Agencies like Bethany will also need to re-energize their volunteers, most of them in churches and other houses of worship, who have been inactive or working at reduced levels for years.

Fifth Reformed Church, nestled in Grand Rapids’ Eastgate neighborhood, has co-sponsored more than 75 Bethany refugees, according to its website, greeting refugees at the airport, collecting needed items for their new homes, acquainting them with local public transportation and tutoring them in English.

Fifth Reformed usually welcomes a refugee family or individual every six months, according to Dave Lubbers, 75, who co-leads Fifth Reformed’s refugee resettlement committee, founded about four years ago by a former refugee the church had welcomed. Last year, they sponsored only four.


To Lubbers, those refugees are “the most amazing people.”

Dave Lubbers, who co-leads the refugee resettlement committee at Fifth Reformed Church, May 18, 2021, at the church in Grand Rapids, Michigan. RNS photos by Emily McFarlan Miller

Dave Lubbers, who co-leads the refugee resettlement committee at Fifth Reformed Church, May 18, 2021, at the church in Grand Rapids, Michigan.
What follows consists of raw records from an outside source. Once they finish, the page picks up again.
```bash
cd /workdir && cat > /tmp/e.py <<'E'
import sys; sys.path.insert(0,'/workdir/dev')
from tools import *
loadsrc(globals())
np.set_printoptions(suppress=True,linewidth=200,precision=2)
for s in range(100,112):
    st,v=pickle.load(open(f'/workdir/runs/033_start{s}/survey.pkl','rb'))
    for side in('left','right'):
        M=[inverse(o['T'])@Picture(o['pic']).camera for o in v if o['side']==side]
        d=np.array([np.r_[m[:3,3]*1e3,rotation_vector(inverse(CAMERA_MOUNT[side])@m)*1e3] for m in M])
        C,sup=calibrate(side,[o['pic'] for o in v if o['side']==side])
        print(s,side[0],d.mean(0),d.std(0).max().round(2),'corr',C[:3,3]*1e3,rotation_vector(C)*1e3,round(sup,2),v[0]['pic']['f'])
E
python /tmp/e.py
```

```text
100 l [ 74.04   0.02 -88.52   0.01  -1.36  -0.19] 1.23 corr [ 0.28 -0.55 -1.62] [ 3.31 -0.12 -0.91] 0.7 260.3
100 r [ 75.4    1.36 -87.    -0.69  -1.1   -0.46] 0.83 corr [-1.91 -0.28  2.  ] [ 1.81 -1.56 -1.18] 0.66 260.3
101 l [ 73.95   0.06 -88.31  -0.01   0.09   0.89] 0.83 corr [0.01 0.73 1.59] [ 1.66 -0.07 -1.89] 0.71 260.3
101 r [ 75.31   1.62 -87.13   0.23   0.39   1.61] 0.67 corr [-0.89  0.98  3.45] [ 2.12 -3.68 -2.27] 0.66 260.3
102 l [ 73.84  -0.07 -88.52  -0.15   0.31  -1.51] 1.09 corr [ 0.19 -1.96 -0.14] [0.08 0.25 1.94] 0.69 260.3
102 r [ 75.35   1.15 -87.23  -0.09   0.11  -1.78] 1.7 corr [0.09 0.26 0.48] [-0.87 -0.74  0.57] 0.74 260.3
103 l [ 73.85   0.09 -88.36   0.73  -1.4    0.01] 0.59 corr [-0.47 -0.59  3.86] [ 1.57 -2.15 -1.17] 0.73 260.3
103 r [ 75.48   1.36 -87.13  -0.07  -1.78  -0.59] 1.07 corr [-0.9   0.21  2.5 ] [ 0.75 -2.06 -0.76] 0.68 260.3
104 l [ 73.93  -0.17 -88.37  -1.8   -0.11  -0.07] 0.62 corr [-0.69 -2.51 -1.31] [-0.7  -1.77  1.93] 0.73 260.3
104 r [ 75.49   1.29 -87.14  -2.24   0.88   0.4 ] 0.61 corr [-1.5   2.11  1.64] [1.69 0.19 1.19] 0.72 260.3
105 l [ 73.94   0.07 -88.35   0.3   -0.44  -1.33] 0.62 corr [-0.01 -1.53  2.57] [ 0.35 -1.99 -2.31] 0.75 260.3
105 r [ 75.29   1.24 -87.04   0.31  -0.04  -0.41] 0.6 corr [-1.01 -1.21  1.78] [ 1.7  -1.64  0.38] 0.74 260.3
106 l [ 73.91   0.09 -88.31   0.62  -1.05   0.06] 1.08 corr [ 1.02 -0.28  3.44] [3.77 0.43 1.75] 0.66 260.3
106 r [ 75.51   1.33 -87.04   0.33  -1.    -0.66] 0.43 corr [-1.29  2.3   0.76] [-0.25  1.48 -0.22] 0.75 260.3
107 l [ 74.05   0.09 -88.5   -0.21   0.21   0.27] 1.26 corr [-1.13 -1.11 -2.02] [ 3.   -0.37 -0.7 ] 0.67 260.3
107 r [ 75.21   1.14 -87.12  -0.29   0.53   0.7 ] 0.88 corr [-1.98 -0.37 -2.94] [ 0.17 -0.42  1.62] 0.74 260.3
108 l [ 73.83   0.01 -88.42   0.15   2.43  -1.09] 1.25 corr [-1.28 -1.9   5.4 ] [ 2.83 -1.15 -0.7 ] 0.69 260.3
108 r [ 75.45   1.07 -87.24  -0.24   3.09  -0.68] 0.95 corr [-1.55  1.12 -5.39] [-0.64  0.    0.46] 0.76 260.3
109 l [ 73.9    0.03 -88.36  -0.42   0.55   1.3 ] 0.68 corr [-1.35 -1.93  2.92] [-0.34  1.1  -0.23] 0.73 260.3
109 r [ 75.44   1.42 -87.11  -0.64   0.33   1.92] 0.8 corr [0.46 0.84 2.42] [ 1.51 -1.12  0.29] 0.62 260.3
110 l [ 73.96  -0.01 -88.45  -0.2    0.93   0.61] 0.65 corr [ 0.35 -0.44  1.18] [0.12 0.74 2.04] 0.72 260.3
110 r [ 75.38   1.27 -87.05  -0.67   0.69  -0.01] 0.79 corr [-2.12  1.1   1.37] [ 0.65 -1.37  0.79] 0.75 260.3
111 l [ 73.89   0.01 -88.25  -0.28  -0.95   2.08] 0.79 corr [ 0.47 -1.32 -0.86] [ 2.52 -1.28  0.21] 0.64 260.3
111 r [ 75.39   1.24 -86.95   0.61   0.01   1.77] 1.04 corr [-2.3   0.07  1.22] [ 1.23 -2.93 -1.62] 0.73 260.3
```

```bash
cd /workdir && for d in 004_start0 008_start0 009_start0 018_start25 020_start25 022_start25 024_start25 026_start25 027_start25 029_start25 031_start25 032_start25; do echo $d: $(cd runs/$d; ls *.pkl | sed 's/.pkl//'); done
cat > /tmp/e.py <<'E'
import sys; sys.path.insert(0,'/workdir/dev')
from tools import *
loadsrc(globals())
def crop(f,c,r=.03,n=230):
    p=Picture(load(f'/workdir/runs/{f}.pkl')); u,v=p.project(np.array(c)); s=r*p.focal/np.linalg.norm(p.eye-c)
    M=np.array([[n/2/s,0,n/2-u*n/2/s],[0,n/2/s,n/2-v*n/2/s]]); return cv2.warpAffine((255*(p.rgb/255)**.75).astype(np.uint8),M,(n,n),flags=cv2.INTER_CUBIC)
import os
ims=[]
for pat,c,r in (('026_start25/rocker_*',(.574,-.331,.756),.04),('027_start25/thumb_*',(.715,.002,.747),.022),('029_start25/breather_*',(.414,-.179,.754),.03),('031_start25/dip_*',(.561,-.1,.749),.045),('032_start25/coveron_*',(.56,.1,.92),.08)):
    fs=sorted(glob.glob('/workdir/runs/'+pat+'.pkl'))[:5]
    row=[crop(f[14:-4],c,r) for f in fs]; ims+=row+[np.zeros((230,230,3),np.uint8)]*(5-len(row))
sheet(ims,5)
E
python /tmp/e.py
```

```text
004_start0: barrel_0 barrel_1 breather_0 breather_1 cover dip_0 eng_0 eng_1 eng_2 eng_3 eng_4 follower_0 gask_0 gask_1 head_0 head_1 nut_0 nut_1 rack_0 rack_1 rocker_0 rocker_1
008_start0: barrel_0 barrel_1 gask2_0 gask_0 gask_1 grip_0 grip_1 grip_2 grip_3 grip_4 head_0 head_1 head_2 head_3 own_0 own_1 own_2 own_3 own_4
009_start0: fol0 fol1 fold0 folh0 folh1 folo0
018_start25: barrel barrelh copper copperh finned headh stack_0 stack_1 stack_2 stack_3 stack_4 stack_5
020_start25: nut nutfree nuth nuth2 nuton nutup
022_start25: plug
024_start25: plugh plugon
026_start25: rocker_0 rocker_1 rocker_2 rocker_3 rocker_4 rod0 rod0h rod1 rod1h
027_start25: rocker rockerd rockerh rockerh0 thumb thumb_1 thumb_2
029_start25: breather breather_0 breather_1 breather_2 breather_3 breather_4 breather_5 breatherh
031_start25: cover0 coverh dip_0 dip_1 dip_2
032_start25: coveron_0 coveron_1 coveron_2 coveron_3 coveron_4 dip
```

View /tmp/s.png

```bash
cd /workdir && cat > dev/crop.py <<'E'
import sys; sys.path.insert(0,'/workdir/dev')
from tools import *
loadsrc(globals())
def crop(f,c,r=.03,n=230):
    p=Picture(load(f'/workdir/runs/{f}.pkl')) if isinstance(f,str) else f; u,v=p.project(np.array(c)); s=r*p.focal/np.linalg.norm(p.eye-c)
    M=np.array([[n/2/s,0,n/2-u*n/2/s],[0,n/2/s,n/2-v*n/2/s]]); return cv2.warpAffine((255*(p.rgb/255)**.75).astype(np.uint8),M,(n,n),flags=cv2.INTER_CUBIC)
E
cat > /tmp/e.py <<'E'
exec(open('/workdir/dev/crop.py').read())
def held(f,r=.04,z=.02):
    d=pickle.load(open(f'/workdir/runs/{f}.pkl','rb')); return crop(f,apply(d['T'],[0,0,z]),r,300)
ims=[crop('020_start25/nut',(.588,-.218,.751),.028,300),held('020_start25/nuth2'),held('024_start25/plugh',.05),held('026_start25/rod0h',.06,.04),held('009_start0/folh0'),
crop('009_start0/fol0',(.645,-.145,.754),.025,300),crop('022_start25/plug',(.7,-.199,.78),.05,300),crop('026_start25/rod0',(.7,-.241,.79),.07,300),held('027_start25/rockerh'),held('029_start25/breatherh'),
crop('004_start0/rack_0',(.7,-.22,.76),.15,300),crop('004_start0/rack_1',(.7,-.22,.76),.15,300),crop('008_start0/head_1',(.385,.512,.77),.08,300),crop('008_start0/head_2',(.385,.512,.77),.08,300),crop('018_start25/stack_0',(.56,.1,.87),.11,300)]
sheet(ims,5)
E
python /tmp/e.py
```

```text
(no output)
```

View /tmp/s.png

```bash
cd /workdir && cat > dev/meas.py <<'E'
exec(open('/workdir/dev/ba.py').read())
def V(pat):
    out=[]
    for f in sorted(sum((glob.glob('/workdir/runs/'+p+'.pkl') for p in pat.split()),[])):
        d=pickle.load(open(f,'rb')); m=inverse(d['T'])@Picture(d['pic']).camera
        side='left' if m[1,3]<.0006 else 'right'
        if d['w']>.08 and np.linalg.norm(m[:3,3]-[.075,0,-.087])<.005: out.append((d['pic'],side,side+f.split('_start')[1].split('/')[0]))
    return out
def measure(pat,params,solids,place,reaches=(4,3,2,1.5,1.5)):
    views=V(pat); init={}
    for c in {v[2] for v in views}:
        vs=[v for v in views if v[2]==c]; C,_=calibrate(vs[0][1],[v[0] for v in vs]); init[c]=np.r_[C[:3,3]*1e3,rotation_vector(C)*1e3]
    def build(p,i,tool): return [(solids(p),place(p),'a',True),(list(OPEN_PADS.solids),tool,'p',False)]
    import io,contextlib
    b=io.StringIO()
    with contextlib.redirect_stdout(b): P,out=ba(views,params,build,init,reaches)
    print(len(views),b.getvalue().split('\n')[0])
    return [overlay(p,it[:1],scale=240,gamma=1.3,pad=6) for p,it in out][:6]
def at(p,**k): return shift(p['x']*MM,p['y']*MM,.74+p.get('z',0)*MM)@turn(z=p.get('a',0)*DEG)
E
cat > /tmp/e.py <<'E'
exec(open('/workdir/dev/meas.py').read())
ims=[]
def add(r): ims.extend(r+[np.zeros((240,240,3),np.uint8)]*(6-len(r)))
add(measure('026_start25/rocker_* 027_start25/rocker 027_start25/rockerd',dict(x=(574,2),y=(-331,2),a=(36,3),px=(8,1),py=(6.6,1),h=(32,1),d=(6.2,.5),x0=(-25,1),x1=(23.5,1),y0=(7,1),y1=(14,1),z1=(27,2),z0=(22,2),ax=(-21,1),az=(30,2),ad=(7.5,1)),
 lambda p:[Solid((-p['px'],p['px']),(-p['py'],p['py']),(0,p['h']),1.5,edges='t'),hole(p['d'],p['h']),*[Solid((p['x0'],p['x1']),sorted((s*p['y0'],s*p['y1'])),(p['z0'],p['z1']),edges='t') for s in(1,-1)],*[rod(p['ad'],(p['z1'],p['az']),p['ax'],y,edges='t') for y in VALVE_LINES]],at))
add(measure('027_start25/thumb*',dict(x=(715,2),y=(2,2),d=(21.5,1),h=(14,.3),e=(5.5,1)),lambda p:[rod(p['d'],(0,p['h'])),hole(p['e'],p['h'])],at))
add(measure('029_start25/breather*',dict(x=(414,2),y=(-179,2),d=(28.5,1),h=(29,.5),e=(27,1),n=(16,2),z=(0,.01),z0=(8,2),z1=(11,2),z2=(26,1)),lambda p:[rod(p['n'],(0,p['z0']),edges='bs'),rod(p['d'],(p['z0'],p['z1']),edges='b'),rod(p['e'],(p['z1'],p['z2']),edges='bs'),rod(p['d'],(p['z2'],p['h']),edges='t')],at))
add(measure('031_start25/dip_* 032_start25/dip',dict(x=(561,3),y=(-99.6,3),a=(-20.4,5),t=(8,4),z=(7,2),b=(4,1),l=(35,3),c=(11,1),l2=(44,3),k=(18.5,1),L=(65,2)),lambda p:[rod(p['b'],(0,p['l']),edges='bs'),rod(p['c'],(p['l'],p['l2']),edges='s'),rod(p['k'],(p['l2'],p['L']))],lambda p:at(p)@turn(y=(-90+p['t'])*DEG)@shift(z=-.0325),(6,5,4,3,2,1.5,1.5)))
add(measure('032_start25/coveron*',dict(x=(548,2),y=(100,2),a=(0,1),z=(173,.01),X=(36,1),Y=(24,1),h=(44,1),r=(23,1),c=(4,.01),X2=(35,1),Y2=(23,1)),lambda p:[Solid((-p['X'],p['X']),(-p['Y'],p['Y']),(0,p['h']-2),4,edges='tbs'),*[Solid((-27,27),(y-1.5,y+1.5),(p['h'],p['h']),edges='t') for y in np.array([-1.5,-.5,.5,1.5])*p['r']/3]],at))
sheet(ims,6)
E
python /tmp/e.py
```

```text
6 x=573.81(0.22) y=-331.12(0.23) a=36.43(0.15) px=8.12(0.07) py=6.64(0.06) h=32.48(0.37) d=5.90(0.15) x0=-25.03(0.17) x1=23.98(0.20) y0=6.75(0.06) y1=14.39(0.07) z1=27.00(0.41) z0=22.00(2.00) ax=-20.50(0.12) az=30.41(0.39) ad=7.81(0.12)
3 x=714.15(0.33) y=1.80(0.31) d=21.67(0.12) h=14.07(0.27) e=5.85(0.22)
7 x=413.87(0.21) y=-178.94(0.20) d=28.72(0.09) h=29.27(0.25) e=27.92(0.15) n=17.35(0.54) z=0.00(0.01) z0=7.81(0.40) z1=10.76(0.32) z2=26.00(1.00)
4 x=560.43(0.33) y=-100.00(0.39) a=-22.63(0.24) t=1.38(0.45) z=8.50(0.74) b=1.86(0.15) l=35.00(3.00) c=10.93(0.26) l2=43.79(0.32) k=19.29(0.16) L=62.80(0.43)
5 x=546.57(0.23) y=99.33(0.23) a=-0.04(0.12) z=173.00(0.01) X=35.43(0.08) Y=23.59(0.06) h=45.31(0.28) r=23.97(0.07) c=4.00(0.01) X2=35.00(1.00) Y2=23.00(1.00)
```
RNS photos by Emily McFarlan Miller

He got involved with the committee after volunteering to drive two men to get their learners’ permits. Realizing the permits were of little value without somebody to teach them to drive, Lubbers asked if they’d like him to teach them — the words leaving his mouth, he said, before he even had time to pray about it.

Lubbers has enjoyed “knocking down barriers” for the refugees he has accompanied, but more importantly, he said, he feels it’s his “Christian responsibility.”

Jessica Sprunger said her family is hopeful their foster daughter will be able to join them before the new school year begins. She has heard that the long delay means the 16-year-old, currently in a refugee camp in Niger, may need to start the interview process over again.

She would love to work with their daughter on her English before she starts school. She has been working on learning Tigrinya, the girl’s native tongue. The language isn’t available on Google Translate, Sprunger said, but she has been learning common phrases and found a Tigrinya audio Bible.

In the meantime, Sprunger and her husband, Josh Sprunger, 35, who already have two daughters, ages 6 and 7, are expecting their third.


Josh and Jessica Sprunger with their children. Photo courtesy of Jessica Sprunger

Josh and Jessica Sprunger with their children. Photo courtesy of Jessica Sprunger

“We didn’t know that this was quite the order of how things would go, but God has a plan and a purpose in it, so we’re excited that our foster daughter can join us for the excitement,” she said.


RELATED: Biden raises refugee ceiling, and faith-based groups brace for rebuilding work


Sprunger said she’s hopeful the new White House administration will “really open things up.” Meanwhile, her family, which attends a nondenominational Christian church, prays for their foster daughter every day, she added.

They can’t wait to “give her the love and support of a family,” she said, “and I’m sure we’re going to have so much to learn from each other.”